Not everything is terrible in 2018: Makerbot released a new printer and oddly no one complained; Elon Musk is having a great year, press and Joe Rogan notwithstanding, by launching a record number of rockets and shipping a record number of cars, and he built a subway that we’re not calling a subway. FPGA development is getting easier with new platforms and new boards. There is a vast untapped resource in 18650 cells just sitting on sidewalks in the form of scooters, and I’m going to keep mentioning this until someone actually builds a power wall out of scooters.
RISC-V has been on the tip of our tongue for a few years now, and already we have really fast microcontrollers based on this architecture (that are also really expensive, but that’s beside the point). 2019 is shaping up to be one of the biggest years yet for RISC-V, and with that popularity comes decreasing prices. SiFive is releasing a multicore processor that runs Linux. There are smaller, lower-power RISC-V cores and completely random online shops on TaoBao are selling RISC-V cores.

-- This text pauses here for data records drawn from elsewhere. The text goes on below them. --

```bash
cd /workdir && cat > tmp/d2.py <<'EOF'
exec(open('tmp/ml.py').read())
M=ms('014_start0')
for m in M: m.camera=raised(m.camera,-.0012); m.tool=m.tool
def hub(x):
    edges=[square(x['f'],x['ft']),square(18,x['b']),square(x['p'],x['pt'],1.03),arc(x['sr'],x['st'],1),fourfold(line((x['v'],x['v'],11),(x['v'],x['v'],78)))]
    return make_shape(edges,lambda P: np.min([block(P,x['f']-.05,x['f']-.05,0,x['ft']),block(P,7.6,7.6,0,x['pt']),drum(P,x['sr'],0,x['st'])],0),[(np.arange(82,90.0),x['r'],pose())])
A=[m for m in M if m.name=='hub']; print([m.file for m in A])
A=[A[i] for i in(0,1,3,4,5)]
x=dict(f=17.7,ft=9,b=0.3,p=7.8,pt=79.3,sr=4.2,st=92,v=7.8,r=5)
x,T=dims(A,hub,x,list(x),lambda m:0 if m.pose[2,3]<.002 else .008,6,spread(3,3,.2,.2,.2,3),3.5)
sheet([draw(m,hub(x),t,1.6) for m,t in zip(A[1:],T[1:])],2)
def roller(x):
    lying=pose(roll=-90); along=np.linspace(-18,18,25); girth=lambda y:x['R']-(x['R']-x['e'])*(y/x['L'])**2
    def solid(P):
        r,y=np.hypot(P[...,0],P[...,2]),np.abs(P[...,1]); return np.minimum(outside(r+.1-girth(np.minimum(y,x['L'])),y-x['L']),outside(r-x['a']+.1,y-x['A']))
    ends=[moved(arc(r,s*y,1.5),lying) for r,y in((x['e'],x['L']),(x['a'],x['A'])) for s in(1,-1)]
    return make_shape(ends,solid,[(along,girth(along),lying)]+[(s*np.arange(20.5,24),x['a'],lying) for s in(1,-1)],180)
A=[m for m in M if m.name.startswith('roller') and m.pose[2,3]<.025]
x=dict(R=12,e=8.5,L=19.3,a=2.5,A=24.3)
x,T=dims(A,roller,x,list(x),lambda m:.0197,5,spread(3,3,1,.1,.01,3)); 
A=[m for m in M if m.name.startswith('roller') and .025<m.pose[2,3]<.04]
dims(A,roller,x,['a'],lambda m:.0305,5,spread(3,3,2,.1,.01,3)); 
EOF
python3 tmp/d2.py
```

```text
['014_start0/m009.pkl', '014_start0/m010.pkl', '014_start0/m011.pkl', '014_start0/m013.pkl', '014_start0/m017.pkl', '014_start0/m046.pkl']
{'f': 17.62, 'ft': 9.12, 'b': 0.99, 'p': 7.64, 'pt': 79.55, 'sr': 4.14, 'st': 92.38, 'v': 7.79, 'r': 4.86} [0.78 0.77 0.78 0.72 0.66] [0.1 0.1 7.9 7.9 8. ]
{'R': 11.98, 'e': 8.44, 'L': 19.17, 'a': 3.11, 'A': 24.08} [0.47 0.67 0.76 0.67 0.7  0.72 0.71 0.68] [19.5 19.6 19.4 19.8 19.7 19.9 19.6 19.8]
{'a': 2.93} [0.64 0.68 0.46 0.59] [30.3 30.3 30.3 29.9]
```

The RISC-V proposition has always been a weird one. Yes, it’s a big-O Open architecture for everything from microcontrollers to Systems on a Chip. But it’s just a design. You need fab houses cranking out silicon wafers with RISC-V chips on them. That’s expensive at first, but then the price starts to drop. It looks like 2019 is shaping up to be the year that everyone can get their hands on a RISC-V chip.